Not There YetThere have been many things happening in my life since I have last written. I have met a new soul mate and lover. She is hard to describe becase we connect so well. In some ways our relationship is complicated because our love is so deep and it came about so fast. In other ways it is simple as neither of us claims to be the solution to the other's problems. We are just who we are and we connect very well.
Other things have changed. My son after some very wild mood swings is on some new medication and is acting like a human being again (at least as much as any 17 year old). He told my wife about my girlfriend and has threatened to tell her my girlfriend sleeps over once in a while as well. I no longer care about such things so the treats do not matter to me. We are starting to connect again which is good. My 21 year old son has lost his job in another state and may be moving back as well.
My second D-day is coming July 1 when my stbx comes back from her sister's house to live with her mother on the other side of town. She has asked me to leave the house for a weekend so she can get her things. I think a much better idea is to put her stuff in storage so she can pick them up. I hope I can leave her plants and the cat with her mom before then. She has stuck me with the house and its negative 9,000 equity so I will be damned if she will have me move out just so she can pick up her stuff.
I do not understand divorce lawyers, either hers (who is also her sister in law), or mine. The first offer was for me to pay my wife 2,000 in support, the cost of her health care plan and support for our son. This came to almost 3,000 dollars. This amounted to 88% of my net income. Why would any lawyer waste their time or their client's time with such a proposal? When I told my stbx that I would probably have to work a second job just to pay her any support (we were living paycheck to paycheck our entire marriage no matter how much I made), she decided it would be better for her to have custody of our son and for her to keep the house. Originally she was going to leave and give me the house and custody of our son. Then she found out she could not get along with my son even for a short time she decided I should move back and keep custody. Then her offer dropped the 500 support she was asking for but didn't reduce the amount of support she was asking to compensate me for support. So her second offer of 2500 a month was really asking for more of me. The first offer also didn't mention a car. I had told my wife she could keep the only running car we had but that was before I knew she was going to ask for 88% of my net income!
Now there is this big stalemate as her lawyer keeps coming up with lame arguments and I keep giving her hard data to show that no matter how you paint it her offers are out of touch with reality. I am sure my offer to her would exceed anything a judge in court would order me to pay (we are trying for a disilution). Yet she is still stuck on this 2,000 a month, plus medical, plus the car, plus (the latest twist), vision and dental coverage. The first offer was crazy and each subsequent offer asks for more!
Now she has asked to see the finplan numbers. Finplan is (to me), a lame piece of software lawyers use to figure out what the after tax consequences are of different support levels and how the income levels out at different levels. The fact that I can show them a spreadsheet that documents how I cannot possibly live on the amount of income I have left after any of their proposals doesn't seem to faze either of them. They keep discussing the numbers as if there is something to discuss. Are lawyers that clueless about how to figure out a person's net income? I have no real assets and only one job. I gave them my pay stubs and the IRS tax tables are very easy to find on the IRS web site. How hard can it be? If all divorce lawyers need to spend weeks figuring this stuff out I am going to make a killing in consulting fees real soon. I realize they are not accountants as I am but they did go to college didn't they? It is not rocket science! I don't listen to them explain a point of divorce law to me and have to discuss it for weeks to get it through my head.
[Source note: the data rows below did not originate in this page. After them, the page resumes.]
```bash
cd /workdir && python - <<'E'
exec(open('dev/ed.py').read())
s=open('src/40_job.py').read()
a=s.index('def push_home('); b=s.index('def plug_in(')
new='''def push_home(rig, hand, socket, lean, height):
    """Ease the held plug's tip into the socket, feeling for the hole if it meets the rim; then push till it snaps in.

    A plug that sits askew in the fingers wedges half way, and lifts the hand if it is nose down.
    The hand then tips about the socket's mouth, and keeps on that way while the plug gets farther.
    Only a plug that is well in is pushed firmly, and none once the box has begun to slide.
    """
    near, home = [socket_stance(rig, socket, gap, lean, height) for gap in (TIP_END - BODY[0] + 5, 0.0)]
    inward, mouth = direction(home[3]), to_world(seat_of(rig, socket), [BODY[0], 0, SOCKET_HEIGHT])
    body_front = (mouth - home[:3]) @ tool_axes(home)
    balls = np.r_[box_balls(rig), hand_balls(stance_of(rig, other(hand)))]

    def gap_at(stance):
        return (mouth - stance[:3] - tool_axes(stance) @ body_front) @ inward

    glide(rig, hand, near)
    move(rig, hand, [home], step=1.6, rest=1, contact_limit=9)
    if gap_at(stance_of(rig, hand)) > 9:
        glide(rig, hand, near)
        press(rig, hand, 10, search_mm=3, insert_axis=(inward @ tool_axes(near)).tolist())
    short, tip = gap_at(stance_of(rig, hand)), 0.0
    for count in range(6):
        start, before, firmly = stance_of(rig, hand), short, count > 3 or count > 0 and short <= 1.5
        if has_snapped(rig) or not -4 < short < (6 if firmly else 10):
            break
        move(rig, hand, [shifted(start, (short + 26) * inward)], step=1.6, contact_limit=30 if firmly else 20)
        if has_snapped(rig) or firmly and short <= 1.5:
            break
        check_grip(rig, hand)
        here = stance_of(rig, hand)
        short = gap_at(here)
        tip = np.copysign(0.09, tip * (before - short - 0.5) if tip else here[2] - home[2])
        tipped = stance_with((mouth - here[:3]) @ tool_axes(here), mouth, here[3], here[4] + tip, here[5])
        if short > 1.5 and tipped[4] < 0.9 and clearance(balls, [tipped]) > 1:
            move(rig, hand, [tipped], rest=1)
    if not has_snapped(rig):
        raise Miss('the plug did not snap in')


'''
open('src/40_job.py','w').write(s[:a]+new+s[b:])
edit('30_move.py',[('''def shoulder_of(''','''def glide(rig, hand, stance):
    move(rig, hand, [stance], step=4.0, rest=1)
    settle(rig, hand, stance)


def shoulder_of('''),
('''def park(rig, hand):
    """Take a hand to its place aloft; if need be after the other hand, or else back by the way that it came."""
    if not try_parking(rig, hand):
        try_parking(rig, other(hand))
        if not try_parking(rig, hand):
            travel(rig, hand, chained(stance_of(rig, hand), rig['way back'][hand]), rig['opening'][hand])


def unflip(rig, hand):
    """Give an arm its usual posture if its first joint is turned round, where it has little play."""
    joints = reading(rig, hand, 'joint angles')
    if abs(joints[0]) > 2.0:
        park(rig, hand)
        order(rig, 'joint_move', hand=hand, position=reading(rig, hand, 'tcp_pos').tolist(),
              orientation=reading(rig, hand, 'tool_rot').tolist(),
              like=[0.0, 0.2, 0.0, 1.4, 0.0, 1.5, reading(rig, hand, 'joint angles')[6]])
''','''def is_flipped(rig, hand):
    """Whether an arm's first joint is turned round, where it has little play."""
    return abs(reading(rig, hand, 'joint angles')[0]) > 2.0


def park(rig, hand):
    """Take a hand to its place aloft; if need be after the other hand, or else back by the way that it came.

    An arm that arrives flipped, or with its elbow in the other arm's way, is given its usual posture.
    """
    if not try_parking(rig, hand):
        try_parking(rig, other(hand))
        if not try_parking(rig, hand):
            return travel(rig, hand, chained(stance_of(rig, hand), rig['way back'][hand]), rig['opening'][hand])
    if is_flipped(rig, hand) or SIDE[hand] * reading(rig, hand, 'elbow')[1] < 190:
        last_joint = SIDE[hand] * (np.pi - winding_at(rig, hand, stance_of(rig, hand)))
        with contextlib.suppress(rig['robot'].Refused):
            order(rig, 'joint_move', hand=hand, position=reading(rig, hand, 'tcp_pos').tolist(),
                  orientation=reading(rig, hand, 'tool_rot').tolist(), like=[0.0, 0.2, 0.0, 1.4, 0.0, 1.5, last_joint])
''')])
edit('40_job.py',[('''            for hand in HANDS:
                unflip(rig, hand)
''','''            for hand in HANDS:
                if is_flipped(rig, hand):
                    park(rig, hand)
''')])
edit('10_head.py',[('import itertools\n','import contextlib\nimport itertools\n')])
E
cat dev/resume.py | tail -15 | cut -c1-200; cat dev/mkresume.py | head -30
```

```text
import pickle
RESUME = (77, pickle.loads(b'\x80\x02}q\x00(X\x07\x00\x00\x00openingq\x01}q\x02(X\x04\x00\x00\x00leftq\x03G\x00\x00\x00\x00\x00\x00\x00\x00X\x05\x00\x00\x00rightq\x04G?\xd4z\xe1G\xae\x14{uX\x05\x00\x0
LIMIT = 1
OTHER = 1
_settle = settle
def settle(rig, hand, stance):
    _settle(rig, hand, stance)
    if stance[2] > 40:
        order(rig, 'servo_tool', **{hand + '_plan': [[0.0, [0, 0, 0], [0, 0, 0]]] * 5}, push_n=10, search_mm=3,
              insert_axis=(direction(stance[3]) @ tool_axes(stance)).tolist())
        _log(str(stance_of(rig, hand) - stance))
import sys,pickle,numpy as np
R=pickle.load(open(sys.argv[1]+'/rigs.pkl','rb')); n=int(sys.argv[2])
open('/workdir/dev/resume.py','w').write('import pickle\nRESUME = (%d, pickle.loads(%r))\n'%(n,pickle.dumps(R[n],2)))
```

I want to get both of them in a room, slap them both upside the head and tell them 88% of my net income is 88% of my net income. Take your family income, multiply it by .12 and tell me how you would like to pay you present mortgage, utilities, food, car payments and upkeep, insurance and other expenses with that. Everyone at home in EP land try it and see what the figure looks like and tell me what you think of the prospect of living on that!
The issue is that simple but these over educated knuckleheads are hung up on everything except for the simple fact it would be impossible for me to pay the amount they are asking for. I would become homeless and then they would get nothing. Are all divorces like this????